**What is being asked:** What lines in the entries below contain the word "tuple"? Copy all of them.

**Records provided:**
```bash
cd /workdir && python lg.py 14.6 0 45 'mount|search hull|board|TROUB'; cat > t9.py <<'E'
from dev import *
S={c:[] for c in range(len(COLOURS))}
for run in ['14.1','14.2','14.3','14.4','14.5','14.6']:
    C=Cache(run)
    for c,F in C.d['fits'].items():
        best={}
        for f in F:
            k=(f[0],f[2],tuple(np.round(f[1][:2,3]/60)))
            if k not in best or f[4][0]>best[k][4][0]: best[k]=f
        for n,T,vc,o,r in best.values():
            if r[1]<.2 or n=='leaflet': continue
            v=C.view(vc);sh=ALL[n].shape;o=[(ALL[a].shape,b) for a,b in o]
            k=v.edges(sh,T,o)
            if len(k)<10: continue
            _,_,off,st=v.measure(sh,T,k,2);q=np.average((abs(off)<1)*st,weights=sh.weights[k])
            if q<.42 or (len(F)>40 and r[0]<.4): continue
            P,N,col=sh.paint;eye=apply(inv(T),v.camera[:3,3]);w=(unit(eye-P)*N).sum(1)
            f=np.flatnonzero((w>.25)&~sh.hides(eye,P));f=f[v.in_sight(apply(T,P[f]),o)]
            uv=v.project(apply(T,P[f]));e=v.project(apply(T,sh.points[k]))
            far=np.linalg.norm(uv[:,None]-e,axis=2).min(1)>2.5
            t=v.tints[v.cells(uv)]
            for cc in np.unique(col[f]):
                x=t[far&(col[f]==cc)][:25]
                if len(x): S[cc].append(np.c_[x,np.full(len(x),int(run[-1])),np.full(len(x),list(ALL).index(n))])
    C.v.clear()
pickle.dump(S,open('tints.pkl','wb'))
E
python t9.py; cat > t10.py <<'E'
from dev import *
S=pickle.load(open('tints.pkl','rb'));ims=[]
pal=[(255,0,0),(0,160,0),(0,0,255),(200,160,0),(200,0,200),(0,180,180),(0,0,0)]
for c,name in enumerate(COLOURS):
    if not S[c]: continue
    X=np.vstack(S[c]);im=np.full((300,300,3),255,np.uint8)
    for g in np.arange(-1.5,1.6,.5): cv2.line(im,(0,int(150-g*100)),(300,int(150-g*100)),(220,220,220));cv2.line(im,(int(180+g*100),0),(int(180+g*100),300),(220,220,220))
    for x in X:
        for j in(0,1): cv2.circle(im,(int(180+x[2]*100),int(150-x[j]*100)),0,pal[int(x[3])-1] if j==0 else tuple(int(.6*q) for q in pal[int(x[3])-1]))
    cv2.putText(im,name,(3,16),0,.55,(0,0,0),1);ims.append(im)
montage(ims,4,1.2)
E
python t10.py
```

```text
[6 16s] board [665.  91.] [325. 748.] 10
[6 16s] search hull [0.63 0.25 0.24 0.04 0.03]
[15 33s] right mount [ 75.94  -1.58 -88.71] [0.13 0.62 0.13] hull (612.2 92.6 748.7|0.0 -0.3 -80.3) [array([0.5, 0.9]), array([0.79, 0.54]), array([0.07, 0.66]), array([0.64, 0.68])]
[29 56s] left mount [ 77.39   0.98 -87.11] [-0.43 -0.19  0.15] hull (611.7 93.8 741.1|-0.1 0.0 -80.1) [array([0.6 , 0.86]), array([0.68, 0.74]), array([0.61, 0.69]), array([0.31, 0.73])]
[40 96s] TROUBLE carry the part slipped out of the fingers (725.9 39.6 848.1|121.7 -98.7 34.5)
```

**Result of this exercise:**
            k=(f[0],f[2],tuple(np.round(f[1][:2,3]/60)))
        for j in(0,1): cv2.circle(im,(int(180+x[2]*100),int(150-x[j]*100)),0,pal[int(x[3])-1] if j==0 else tuple(int(.6*q) for q in pal[int(x[3])-1]))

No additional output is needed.